Zwykle grób zalewa się betonem, by zabezpieczyć go przed dewastacją. Szczególnie pożądane są włosy, języki, genitalia, oczy, skóra, krew i kości. Największą moc mają ponoć kończyny. (artykuł Weroniki Kostyra: Dla albinosów w Afryce gorsza niż palące słońce jest wiara w czarną magię…[https://viva.pl/ludzie/newsy/albinizm-w-afryce-albinosi-sa-przesladowani-z-ich-cial-robi-sie-amulety-31127-r3/)].
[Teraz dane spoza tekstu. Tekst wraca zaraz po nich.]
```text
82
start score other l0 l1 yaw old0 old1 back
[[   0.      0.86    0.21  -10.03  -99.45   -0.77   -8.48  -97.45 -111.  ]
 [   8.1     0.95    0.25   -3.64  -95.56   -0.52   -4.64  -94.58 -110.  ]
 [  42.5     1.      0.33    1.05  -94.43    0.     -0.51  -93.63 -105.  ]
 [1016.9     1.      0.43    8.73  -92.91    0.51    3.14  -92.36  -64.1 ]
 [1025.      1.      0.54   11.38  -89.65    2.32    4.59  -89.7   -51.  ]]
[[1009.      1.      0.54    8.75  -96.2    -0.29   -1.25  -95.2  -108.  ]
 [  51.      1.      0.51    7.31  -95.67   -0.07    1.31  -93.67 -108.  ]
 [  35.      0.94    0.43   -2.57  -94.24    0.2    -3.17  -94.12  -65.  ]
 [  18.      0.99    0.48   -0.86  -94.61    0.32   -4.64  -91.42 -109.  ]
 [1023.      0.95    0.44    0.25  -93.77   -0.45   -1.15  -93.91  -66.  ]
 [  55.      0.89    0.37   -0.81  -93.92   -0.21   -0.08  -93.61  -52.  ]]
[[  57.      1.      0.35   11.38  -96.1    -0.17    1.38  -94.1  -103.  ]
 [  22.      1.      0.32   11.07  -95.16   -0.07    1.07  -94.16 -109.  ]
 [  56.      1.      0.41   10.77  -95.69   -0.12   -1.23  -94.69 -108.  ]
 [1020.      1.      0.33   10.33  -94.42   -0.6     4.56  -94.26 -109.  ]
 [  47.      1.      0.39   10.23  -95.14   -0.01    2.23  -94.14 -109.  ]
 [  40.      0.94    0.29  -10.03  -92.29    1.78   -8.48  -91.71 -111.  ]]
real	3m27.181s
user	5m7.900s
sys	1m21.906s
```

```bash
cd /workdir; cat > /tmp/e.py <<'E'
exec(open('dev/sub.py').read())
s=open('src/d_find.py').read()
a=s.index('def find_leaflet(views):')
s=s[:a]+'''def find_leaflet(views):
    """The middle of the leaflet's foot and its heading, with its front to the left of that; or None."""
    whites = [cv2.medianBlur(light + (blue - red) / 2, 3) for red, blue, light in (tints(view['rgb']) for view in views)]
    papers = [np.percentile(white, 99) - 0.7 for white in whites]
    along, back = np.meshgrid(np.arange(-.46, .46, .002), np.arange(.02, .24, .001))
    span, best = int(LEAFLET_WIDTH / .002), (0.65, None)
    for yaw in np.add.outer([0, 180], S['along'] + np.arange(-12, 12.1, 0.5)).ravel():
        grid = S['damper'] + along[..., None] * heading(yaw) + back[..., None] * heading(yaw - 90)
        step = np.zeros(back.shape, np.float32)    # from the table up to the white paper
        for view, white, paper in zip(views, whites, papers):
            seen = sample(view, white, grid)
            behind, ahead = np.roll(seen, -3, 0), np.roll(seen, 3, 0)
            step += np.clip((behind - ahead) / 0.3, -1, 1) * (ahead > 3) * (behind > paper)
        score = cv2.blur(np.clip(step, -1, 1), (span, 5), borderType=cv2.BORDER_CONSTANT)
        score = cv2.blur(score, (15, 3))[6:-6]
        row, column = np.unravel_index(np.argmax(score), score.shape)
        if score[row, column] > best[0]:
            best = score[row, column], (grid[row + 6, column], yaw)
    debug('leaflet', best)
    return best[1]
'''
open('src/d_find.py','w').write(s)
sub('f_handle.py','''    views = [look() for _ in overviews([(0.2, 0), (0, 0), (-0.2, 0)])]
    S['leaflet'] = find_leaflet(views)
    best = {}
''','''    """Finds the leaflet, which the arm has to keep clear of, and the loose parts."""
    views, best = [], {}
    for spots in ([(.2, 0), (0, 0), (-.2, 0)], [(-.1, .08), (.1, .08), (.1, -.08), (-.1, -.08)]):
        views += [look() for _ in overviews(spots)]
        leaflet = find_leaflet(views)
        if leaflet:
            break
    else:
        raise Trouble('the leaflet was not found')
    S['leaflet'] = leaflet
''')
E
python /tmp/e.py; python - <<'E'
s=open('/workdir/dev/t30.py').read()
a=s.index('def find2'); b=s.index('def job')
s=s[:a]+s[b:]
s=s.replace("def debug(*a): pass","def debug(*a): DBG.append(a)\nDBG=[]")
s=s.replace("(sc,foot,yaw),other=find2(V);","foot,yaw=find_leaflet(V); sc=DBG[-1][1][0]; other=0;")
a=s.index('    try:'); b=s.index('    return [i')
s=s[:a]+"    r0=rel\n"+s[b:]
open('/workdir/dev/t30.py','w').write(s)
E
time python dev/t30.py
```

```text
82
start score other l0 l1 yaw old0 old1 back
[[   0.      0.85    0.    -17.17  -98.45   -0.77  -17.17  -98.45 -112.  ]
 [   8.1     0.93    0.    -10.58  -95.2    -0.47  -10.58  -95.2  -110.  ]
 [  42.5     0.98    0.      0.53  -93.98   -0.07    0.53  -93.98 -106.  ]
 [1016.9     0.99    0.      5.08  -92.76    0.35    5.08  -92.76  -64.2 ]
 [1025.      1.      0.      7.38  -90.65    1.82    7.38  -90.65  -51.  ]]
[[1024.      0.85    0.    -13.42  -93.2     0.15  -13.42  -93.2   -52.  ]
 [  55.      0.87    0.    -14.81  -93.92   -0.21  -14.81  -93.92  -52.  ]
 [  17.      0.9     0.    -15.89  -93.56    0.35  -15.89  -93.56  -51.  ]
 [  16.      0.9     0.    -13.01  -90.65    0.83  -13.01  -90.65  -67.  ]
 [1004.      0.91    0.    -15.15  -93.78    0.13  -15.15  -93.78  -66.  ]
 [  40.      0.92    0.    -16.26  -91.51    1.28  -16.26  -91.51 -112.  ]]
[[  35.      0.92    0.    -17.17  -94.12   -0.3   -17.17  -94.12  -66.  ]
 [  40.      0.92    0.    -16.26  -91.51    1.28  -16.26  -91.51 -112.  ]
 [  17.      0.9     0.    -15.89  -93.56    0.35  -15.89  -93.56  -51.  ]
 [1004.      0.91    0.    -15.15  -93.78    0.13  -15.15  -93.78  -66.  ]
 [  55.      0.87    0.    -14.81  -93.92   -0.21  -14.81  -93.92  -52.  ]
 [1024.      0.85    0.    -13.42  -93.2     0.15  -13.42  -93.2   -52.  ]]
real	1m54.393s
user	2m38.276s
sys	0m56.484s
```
Pewnego dnia usłyszałem, że w Tanzanii poluje się na albinosów. Z części ich ciał czarownicy mieli robić amulety i eliksiry przynoszące szczęście. Wszystko brzmiało jak straszna opowieść z dalekiego świata, ale z czasem te same historie zaczęły wypełniać szpalty gazet i akta kolejnych spraw. Odcięte ramiona, odrąbane nogi, wybite zęby. Palce, dłonie, stopy, uszy, serca, jelita, wątroby, penisy i łechtaczki – cenny był każdy, nawet najmniejszy kawałek. Przez lata słuchałem o kraju zanurzonym w czarach, o porzuconych dzieciach, kolejnych atakach, morderstwach i rozkopanych grobach. W końcu stwierdziłem, że polecę do Dar es Salaam, by spróbować zrozumieć to, co przeraża. Byłem pewien, że na miejscu będę rozmawiać o polowaniach i wierze w magiczną moc ciał albinosów. Szybko jednak okazało się, że w tych rozmowach strach przed okaleczeniem czy śmiercią praktycznie się nie pojawia.

Filip Skrońc

W XXI wieku ludzie wciąż polują na ludzi. Odrąbują im ręce i nogi tylko dlatego, że szamani wmówili im, że z części ciał albinosów można produkować magiczne eliksiry i amulety. Ta książka to niezwykłe świadectwo łamania praw człowieka w Tanzanii i krajach Afryki Wschodniej, gdzie osoby z albinizmem żyją w ciągłym zagrożeniu życia. Filip Skrońc przez lata dokumentował kolejne przypadki ataków, dociekał przyczyn tkwiących zarówno w historii afrykańskiego kontynentu, jak i w ludzkich głowach. Opisał to jako świetny reporter i wrażliwy na krzywdę innych człowiek. Nie wiedząc o sobie nawzajem, przez kilka lat podążaliśmy swoimi śladami we wspólnym celu – nagłośnienia tego, że inność nie może być dłużej powodem napiętnowania. Bo to książka nie tylko o albinizmie w Afryce. To opowieść o tym, jak jedni wywyższają się nad drugich, i o tym, że nie możemy pozostać obojętni.